Back at the station, The Bod is startled to learn enough children go missing to require a database. He’s intrigued by the language issue with their boy, and they debrief the captain, who allow the Bod to interview him over a webcam. The plot thickens when the boy tells The Bod he’s from Roanoke. The police start looking at Virgina but The Bod retreats to the libralair and lets Abbie in that he thinks the boy is instead from the lost settlement of Roanoke several hundred years prior. She’s OK to hear him out but doesn’t share that with Irving.

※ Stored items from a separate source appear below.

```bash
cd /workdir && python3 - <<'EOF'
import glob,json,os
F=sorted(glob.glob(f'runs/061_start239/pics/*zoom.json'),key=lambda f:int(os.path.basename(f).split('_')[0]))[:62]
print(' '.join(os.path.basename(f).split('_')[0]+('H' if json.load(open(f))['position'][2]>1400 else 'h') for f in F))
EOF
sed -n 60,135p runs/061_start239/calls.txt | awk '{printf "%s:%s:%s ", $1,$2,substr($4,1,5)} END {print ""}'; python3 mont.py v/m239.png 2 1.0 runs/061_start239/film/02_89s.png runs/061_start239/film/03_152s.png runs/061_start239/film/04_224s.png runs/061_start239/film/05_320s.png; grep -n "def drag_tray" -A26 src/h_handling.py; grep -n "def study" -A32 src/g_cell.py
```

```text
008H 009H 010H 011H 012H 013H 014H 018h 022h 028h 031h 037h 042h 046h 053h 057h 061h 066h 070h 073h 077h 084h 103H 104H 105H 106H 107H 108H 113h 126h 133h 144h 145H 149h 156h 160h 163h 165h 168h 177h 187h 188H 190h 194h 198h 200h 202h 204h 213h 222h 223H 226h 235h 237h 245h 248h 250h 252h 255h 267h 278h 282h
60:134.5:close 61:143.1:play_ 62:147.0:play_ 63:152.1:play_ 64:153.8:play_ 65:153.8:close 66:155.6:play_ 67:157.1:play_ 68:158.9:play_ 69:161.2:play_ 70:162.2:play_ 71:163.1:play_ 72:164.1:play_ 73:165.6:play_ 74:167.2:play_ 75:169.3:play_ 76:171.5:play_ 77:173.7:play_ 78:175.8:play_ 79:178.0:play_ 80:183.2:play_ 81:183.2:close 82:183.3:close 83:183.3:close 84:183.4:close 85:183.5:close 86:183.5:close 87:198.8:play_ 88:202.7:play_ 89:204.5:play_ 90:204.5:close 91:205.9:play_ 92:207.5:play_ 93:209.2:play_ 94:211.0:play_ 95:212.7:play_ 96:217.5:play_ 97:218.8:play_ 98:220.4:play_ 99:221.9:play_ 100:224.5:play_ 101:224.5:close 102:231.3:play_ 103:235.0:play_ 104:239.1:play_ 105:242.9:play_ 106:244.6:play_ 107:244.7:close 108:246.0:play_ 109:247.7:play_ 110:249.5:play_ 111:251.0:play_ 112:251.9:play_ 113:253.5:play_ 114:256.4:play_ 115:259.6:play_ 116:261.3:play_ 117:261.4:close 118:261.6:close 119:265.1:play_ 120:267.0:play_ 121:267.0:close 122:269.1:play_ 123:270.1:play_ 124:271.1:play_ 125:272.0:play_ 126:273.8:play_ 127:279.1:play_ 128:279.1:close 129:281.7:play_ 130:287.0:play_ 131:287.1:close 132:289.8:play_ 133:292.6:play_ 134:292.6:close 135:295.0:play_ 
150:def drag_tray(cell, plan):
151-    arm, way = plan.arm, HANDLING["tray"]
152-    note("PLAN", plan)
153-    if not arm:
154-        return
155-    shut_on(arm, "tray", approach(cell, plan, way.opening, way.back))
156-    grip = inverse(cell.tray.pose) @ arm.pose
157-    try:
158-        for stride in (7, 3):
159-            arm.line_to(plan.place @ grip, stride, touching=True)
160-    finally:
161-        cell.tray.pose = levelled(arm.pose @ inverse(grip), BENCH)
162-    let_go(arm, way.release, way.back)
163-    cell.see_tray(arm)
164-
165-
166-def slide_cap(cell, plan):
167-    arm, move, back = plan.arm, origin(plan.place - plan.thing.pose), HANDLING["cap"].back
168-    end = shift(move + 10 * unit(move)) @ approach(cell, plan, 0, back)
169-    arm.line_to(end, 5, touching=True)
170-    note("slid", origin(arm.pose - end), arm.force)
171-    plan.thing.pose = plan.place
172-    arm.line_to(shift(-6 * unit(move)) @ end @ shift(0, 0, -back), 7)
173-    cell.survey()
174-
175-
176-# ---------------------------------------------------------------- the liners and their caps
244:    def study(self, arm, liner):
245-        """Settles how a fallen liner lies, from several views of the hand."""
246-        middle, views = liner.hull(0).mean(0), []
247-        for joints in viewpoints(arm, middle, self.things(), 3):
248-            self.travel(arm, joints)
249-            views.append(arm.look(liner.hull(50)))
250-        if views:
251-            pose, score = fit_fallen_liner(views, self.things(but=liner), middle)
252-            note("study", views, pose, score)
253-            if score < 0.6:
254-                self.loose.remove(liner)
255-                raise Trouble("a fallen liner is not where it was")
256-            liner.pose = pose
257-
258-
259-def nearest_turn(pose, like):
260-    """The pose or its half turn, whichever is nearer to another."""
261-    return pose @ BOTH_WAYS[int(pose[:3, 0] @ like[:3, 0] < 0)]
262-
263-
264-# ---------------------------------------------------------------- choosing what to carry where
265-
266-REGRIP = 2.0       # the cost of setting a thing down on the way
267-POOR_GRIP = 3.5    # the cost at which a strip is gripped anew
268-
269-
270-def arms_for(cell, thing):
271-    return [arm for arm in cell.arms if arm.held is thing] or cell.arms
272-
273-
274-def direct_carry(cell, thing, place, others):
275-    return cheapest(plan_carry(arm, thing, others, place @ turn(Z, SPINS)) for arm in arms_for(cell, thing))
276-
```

Also at the station, Morales is snooping around about The Bod and Irving tells him he’s there for him so get back to work. Morales calls Oxford anyway and somebody calls him back and confirms that Professor Crane is on leave and loan to Westchester County, NY. Hmmm.

Abbie and The Bod head back out to the woods and after some nifty fox hound tracking mojo (where we learn that The Bod came from old money and nobleman blood) and some banter about wicked 19th century puns, they find a water bridge to a remote island that’s completely inhabited by the settlers of Roanoke. Tom Mison’s expression when they realize what they’ve found is just perfect.

The head of the community tells The Bod they were driven out by the Horseman of Pestilence and led to the island by the ghost of the youngest victim. They’re all infected but her ghost watches over them and keeps their symptoms at bay. When the boy, Thomas, was led into the modern day world, he took the plague to the outside. The only way to turn it around is to get Thomas back to Roanoke.

Abbie and The Bod return to the hospital, where the plague is spreading. The Bod starts showing symptoms and drops to the floor after they tranq him. Abbie tries to tell Irving they need to get The Bod and Thomas back to Roanoke but he’s more concerned about the building panic in town. An increasingly frantic Abbie ducks out of the hall and finds herself in the chapel, where she has an incredulous chat with God before a woman (who ay or may not be real) comes in and dips her fingers in the baptismal font and Abbie realizes Roanoke’s water is the key.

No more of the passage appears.